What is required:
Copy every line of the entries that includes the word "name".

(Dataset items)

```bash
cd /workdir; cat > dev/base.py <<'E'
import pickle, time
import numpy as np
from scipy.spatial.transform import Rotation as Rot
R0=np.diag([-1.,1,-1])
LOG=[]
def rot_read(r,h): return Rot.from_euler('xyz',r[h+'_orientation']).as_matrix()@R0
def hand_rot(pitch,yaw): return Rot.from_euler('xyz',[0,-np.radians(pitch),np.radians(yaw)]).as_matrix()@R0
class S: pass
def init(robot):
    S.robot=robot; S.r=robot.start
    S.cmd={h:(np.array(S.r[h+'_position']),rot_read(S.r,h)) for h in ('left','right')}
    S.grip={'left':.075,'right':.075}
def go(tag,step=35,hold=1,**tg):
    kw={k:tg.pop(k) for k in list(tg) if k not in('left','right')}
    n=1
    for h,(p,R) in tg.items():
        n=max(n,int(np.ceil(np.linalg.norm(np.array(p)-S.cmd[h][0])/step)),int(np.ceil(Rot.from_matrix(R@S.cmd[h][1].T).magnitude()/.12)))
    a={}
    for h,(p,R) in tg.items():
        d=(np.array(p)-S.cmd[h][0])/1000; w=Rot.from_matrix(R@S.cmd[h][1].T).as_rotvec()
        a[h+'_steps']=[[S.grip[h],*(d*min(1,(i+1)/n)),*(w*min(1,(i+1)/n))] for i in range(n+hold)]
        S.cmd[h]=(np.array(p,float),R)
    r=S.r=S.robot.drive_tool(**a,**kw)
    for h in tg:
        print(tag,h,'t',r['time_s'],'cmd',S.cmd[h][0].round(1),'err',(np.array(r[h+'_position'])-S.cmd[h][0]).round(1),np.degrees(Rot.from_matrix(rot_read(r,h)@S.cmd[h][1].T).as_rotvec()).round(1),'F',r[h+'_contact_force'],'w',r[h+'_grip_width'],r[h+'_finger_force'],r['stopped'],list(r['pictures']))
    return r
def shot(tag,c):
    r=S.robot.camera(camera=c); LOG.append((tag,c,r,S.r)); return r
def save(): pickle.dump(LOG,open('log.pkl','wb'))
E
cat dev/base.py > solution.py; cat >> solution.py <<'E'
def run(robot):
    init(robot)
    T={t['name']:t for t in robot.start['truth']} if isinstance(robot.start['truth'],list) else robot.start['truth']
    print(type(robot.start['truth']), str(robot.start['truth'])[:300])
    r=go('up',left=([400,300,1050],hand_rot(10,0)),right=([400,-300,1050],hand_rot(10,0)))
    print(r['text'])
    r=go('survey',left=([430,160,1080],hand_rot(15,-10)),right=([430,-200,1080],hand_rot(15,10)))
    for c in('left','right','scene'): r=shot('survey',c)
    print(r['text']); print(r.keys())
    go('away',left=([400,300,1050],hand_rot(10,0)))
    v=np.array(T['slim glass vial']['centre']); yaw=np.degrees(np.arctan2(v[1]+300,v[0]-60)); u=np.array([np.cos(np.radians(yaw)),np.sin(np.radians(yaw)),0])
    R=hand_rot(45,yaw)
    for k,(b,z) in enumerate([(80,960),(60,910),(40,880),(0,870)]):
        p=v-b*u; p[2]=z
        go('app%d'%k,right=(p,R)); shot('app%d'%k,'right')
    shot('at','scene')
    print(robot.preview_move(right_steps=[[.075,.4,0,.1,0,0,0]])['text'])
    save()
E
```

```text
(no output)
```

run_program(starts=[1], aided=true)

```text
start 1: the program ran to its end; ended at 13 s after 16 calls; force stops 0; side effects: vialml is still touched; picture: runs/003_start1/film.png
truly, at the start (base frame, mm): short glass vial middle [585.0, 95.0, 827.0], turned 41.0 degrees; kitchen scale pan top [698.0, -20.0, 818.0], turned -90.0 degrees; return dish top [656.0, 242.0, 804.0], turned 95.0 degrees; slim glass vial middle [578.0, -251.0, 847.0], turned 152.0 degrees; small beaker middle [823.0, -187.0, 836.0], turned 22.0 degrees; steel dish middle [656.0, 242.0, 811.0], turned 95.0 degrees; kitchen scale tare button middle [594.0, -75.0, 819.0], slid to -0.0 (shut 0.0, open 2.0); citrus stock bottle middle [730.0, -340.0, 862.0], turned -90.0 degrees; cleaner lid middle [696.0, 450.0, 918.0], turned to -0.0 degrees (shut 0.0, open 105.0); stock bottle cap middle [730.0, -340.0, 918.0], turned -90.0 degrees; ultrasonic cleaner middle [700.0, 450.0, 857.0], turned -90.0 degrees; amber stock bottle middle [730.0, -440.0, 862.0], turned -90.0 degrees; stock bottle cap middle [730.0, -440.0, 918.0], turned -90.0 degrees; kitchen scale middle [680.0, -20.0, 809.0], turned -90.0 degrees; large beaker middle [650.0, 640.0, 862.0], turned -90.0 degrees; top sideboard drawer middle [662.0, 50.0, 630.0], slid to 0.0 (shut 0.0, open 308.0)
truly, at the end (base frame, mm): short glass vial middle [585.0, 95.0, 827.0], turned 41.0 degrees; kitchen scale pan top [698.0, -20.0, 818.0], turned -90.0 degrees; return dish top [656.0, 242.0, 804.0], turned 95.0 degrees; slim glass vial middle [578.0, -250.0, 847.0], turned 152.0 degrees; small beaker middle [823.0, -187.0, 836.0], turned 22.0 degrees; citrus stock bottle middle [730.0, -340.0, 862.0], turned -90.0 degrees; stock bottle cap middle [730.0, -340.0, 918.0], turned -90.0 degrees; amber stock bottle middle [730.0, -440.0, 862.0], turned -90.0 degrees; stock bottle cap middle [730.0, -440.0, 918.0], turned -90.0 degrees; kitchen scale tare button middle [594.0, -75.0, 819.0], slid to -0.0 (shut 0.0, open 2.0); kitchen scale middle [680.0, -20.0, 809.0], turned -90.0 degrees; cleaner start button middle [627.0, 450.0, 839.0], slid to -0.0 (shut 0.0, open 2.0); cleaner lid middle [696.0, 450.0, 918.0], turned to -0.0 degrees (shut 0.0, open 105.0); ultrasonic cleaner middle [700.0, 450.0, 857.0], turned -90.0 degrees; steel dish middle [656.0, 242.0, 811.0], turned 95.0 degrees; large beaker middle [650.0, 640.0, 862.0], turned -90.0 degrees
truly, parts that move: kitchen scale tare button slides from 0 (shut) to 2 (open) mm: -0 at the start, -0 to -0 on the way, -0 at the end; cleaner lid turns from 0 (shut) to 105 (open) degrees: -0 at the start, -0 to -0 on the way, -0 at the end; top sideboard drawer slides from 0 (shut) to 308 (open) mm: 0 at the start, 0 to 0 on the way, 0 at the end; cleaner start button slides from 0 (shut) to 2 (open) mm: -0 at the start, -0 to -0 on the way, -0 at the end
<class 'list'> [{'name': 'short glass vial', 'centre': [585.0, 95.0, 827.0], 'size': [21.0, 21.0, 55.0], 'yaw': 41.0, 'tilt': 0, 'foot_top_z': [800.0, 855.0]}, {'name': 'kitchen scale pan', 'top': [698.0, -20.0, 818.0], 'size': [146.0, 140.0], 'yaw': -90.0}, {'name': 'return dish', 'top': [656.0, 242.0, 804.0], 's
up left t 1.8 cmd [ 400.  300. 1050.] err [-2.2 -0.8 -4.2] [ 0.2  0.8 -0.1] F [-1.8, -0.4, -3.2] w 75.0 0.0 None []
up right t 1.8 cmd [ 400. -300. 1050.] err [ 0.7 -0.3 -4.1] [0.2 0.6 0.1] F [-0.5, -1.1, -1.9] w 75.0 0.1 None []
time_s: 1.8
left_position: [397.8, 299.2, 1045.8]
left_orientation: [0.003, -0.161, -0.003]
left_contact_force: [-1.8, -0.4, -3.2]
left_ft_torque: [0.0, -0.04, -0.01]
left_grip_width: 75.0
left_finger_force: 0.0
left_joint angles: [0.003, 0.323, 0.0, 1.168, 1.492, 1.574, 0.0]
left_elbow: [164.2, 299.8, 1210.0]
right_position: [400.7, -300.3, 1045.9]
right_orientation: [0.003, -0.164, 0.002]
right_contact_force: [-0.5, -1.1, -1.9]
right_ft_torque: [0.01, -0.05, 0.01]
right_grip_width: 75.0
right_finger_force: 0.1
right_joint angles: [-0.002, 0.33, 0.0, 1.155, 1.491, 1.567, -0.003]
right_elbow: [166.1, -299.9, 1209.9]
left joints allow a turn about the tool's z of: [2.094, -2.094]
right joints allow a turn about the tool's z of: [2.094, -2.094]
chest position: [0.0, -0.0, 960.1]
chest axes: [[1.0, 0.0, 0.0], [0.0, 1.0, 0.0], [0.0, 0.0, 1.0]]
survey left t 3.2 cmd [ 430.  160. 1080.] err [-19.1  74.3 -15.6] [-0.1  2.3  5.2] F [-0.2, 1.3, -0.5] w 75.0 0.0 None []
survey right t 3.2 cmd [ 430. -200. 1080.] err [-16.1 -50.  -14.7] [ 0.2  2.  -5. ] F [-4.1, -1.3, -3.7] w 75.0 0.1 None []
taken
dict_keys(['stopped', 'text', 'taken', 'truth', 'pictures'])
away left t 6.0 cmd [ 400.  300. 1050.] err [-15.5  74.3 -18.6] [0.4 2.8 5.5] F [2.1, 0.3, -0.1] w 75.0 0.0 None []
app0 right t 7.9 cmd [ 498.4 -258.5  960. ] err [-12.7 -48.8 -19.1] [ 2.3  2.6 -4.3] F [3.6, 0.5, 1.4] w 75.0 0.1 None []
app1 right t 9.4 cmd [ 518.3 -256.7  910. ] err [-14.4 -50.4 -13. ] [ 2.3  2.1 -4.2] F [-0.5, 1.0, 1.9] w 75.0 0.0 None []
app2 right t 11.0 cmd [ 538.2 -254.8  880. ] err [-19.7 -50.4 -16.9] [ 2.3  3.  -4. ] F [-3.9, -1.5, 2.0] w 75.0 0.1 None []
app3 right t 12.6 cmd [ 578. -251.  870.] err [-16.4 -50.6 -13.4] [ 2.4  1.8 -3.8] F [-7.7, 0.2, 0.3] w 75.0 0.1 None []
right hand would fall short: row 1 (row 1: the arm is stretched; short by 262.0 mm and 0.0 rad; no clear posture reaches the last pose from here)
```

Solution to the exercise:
    T={t['name']:t for t in robot.start['truth']} if isinstance(robot.start['truth'],list) else robot.start['truth']
<class 'list'> [{'name': 'short glass vial', 'centre': [585.0, 95.0, 827.0], 'size': [21.0, 21.0, 55.0], 'yaw': 41.0, 'tilt': 0, 'foot_top_z': [800.0, 855.0]}, {'name': 'kitchen scale pan', 'top': [698.0, -20.0, 818.0], 'size': [146.0, 140.0], 'yaw': -90.0}, {'name': 'return dish', 'top': [656.0, 242.0, 804.0], 's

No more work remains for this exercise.